ENTREVISTA // LAURA PUJO » 'O embargo (dos EUA) ainda não acabou' Cônsul-geral de Cuba no Nordeste quer apoio de parlamentares e sociedade civil para derrubar o bloqueio norte-americano

Micheline Américo
ESPECIAL PARA O DIARIO

Publicação: 23/09/2017 03:00


A cônsul-geral de Cuba para o Nordeste, Laura Pujo, visitou Pernambuco, na última quarta-feira, cumprindo a missão de mobilizar apoios  de parlamentares e entidades da sociedade civil para derrubar o bloqueio norte-americano contra o país caribenho. Durante a entrevista, ela faz uma análise entre as flexibilizações do então presidente dos EUA, Barack Obama, até o endurecimento da atual administração de Donald Trump, a quem julga completamente desinformado e agressivo. Sobre o Brasil, espera que o acordo de cooperação entre os dois países seja mantido e que a posição brasileira na próxima Assembleia da ONU continue pelo fim do embargo.

Qual a sua missão diplomática nesta visita ao estado de Pernambuco?
Nós do Consulado Geral de Cuba para o Nordeste temos jurisdição e abrangência nos nove estados nordestinos e sempre visitamos cada um deles para conhecer o andamento das questões bilaterais que temos em cada um. Aqui, em particular, a presença dos médicos cubanos, as questões de relações econômicas comerciais que vêm tendo um avanço nos últimos anos com Pernambuco, e também tem a luta contra o fim do embargo norte-americano, aproveitando a campanha internacional, que acontece agora com a apresentação da resolução cubana pelo fim do bloqueio. Como a cada ano recebemos o respaldo da Organização das Nações Unidas (ONU) e de parlamentares do mundo todo, também venho aqui para solicitar esse apoio e para explicar que o embargo ainda não acabou, que Cuba ainda está lutando pelo seu fim.

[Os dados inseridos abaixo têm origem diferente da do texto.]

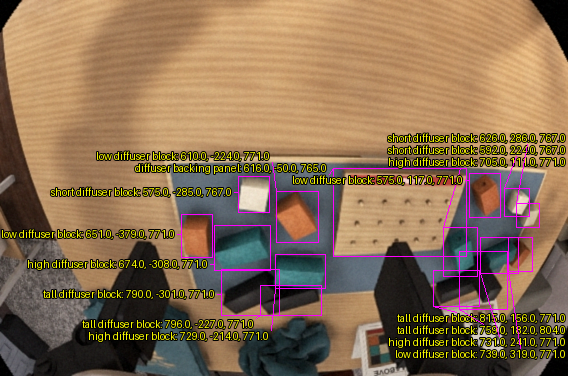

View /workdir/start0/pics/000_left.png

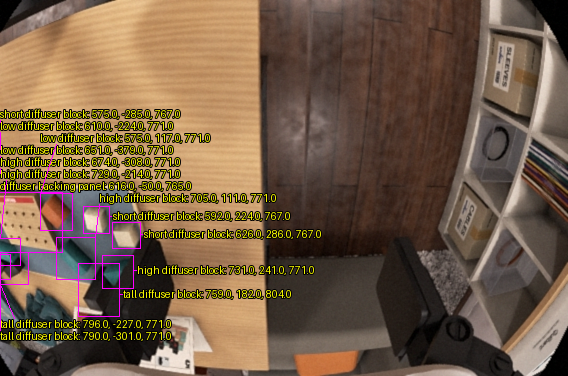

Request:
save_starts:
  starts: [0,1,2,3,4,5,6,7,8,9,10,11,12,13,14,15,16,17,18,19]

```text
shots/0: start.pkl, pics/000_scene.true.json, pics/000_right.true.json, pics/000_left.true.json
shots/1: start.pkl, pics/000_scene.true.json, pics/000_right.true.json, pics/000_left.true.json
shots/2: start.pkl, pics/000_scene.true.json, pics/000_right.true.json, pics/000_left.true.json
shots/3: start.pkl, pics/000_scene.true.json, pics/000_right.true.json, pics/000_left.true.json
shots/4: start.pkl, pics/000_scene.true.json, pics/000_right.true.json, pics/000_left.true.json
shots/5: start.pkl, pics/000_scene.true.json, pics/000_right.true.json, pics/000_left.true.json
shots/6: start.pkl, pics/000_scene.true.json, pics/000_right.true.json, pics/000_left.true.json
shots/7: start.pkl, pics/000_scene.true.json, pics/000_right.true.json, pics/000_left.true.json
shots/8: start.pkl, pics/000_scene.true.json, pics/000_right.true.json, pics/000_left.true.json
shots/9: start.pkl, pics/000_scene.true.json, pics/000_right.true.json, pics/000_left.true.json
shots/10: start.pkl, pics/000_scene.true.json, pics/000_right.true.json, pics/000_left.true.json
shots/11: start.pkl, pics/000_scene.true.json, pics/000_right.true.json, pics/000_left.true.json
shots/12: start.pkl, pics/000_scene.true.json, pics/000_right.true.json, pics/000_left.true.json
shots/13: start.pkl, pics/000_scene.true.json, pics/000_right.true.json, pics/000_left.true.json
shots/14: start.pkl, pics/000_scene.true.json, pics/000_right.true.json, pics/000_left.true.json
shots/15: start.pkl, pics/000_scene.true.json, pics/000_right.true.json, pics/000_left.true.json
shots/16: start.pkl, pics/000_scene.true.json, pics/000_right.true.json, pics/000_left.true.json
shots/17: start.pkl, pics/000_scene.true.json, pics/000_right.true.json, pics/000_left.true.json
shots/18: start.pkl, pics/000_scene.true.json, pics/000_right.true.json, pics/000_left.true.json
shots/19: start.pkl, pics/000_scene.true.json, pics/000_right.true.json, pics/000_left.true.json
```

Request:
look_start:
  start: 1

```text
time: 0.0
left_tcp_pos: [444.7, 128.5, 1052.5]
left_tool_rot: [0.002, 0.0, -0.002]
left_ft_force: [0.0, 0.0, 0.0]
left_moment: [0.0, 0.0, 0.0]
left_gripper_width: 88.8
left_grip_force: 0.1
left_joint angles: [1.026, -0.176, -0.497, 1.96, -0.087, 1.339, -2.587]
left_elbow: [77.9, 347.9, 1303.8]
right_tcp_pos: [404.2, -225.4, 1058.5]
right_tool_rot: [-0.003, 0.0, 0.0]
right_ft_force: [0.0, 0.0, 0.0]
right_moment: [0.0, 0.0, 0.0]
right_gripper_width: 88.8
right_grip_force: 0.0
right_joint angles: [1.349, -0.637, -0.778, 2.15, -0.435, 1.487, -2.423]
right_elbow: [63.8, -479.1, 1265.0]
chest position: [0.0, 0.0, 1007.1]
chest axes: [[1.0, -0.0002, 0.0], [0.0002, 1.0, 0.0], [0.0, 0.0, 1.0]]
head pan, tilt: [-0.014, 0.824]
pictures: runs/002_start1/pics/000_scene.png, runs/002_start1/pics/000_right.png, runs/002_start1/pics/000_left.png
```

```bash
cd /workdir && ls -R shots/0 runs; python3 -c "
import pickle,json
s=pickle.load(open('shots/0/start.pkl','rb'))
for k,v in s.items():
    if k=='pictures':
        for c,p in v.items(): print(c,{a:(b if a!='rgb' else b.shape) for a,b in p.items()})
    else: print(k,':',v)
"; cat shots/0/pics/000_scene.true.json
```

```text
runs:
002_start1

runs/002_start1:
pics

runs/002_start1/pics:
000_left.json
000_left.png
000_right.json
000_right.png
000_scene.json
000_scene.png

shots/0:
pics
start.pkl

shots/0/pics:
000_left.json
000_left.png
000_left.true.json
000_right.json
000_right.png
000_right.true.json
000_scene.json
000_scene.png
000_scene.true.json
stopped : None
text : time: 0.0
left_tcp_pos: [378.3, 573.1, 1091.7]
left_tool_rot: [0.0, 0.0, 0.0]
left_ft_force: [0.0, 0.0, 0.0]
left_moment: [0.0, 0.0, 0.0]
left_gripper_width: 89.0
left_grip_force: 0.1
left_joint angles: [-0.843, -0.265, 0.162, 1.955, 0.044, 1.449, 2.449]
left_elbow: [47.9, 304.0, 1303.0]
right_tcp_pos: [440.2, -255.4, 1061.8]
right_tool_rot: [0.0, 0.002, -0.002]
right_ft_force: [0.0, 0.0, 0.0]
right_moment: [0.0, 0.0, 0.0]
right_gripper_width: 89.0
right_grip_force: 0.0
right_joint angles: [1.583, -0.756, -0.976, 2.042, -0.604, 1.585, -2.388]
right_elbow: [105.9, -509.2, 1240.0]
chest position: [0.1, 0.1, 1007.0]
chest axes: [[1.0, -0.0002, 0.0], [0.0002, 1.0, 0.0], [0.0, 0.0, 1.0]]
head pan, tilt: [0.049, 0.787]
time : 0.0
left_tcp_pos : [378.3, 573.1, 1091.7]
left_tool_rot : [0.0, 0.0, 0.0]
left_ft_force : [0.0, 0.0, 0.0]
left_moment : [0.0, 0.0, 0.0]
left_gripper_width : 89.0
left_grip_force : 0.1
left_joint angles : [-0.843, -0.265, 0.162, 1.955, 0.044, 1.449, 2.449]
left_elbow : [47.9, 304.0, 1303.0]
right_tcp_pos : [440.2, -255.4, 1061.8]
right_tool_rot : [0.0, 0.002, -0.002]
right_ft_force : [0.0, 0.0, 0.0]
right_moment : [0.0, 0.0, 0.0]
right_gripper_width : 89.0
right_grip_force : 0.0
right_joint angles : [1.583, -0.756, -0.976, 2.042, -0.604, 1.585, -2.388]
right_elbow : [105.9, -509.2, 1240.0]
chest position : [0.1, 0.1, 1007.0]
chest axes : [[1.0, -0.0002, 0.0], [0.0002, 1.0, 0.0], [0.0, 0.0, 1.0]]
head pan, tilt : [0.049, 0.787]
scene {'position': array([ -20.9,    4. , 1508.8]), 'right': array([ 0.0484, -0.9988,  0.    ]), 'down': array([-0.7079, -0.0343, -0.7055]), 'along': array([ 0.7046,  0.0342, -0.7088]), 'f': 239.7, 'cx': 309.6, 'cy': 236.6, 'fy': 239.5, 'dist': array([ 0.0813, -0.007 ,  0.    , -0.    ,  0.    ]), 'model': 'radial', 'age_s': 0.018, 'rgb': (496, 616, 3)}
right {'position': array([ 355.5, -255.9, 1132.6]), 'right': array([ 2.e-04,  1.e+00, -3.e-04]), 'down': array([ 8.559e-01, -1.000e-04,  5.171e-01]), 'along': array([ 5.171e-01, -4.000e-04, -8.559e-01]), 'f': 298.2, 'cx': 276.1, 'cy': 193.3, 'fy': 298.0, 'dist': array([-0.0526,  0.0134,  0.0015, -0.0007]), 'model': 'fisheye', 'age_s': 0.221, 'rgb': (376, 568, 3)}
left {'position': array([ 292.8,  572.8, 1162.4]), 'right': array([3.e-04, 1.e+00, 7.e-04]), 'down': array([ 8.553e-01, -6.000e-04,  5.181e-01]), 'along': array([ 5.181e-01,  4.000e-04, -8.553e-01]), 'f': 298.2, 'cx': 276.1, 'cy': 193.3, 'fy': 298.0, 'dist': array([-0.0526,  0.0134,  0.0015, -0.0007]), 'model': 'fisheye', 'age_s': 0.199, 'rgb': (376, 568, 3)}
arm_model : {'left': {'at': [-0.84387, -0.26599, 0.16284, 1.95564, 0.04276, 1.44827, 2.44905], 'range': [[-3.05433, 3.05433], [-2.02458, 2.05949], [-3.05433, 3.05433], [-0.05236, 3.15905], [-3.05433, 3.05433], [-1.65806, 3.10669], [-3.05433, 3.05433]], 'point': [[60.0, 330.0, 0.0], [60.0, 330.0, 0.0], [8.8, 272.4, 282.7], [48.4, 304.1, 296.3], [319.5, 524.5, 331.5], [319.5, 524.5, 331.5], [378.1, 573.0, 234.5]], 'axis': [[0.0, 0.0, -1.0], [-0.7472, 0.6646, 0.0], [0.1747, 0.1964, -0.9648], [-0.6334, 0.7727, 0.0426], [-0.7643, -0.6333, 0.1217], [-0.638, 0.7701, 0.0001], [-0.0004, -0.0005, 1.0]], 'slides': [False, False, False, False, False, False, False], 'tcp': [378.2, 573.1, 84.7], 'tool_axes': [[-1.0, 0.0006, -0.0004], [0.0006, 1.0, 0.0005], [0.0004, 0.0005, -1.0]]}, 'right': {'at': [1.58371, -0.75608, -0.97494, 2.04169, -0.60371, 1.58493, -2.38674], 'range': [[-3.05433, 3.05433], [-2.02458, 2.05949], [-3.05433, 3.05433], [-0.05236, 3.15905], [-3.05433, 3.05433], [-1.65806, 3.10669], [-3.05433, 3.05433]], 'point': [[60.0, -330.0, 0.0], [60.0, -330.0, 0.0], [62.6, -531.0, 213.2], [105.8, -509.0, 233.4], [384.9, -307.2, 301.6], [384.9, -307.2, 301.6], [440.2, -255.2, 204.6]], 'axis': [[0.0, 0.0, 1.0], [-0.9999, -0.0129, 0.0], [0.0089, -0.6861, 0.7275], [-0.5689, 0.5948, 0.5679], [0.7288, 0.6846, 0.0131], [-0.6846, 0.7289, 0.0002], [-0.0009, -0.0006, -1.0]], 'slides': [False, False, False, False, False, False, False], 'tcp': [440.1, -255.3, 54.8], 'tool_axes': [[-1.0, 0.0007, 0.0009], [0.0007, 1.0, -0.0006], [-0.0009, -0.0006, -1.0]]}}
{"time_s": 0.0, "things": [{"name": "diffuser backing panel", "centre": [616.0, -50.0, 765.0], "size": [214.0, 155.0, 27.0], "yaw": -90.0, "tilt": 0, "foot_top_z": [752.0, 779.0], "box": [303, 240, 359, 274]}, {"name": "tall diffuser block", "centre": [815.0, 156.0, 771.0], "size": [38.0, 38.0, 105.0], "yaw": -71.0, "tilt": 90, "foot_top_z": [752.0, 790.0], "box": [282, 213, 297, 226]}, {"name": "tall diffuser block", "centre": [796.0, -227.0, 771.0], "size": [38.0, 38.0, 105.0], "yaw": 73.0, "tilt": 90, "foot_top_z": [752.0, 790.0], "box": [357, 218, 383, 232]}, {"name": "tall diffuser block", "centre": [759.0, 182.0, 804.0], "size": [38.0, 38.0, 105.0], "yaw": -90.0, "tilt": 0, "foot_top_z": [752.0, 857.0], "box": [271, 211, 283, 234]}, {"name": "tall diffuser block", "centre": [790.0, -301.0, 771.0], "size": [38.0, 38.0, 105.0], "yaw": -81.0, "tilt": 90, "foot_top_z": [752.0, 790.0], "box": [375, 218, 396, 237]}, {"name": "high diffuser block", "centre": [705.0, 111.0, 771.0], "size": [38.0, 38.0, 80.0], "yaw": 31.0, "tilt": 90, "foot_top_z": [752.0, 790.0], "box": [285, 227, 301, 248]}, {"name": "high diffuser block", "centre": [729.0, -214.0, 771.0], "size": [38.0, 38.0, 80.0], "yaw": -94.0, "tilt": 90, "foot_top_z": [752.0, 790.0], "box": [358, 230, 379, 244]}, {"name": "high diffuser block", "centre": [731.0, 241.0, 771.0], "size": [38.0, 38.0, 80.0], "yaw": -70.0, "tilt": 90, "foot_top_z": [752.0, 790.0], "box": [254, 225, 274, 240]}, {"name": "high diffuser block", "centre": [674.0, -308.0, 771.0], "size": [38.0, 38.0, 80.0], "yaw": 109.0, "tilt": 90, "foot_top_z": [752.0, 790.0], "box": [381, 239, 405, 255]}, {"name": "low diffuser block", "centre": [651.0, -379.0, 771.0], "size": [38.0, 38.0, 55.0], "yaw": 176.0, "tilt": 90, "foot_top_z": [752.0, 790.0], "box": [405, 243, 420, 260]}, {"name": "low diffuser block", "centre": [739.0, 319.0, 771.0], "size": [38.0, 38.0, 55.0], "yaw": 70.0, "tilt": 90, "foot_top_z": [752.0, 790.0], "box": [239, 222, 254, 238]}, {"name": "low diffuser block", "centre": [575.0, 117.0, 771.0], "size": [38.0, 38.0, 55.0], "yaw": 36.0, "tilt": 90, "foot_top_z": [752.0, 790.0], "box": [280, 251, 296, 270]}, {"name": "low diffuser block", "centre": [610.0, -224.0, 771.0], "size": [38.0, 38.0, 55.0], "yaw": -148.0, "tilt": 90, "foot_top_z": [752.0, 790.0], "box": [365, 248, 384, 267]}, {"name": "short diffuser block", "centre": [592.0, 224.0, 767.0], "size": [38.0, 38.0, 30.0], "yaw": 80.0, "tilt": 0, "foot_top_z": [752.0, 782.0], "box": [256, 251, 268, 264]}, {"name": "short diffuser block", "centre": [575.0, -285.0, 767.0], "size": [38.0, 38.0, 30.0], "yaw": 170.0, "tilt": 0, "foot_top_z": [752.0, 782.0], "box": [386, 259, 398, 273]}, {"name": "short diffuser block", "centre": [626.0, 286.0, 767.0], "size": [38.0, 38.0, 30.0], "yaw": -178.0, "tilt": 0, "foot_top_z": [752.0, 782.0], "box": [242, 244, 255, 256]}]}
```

Durante seu governo, o ex-presidente norte-americano Barack Obama promoveu um conjunto de flexibilizações para retomar as relações diplomáticas com Cuba após quase 60 anos de embargo. O que já avançou até então?
Realmente, durante o governo do Barack Obama foi um período completamente sui generis. Foi um momento de diferenciação com os outros governos norte-americanos, no caso da política. Não quer dizer que eles mudaram seu desejo de destruir a revolução cubana. Quer dizer que eles mudaram de estratégias e rapidamente adaptaram-se para criar uma nova condição na qual tivessem uma maior influência dentro de nosso país e pudessem efetivamente provocar uma transformação no sistema socialista cubano. Esse foi claramente o propósito e para nós foi muito bem-vindo, porque para obterem êxito teriam de necessariamente melhorar as condições econômicas do povo cubano, e essa é uma das nossas metas fundamentais: melhorar, dar prosperidade ao nosso povo. Já a briga política nós encaramos e ficamos bem à vontade para enfrentar esses desafios. Sabemos que seria uma luta diferente, mas não estamos preocupados com isso. Durante o governo de Obama foram estabelecidas as embaixadas, assinados muitos convênios de acordos bilaterais, em várias áreas de interesse comum. Sem dúvidas, essa mudança de atitude trouxe muitos benefícios na área comercial e no turismo, mas isso não quer dizer que o bloqueio foi eliminado, pois não houve uma mudança efetiva. Obama apenas sinalizou que eliminaria e deu passos.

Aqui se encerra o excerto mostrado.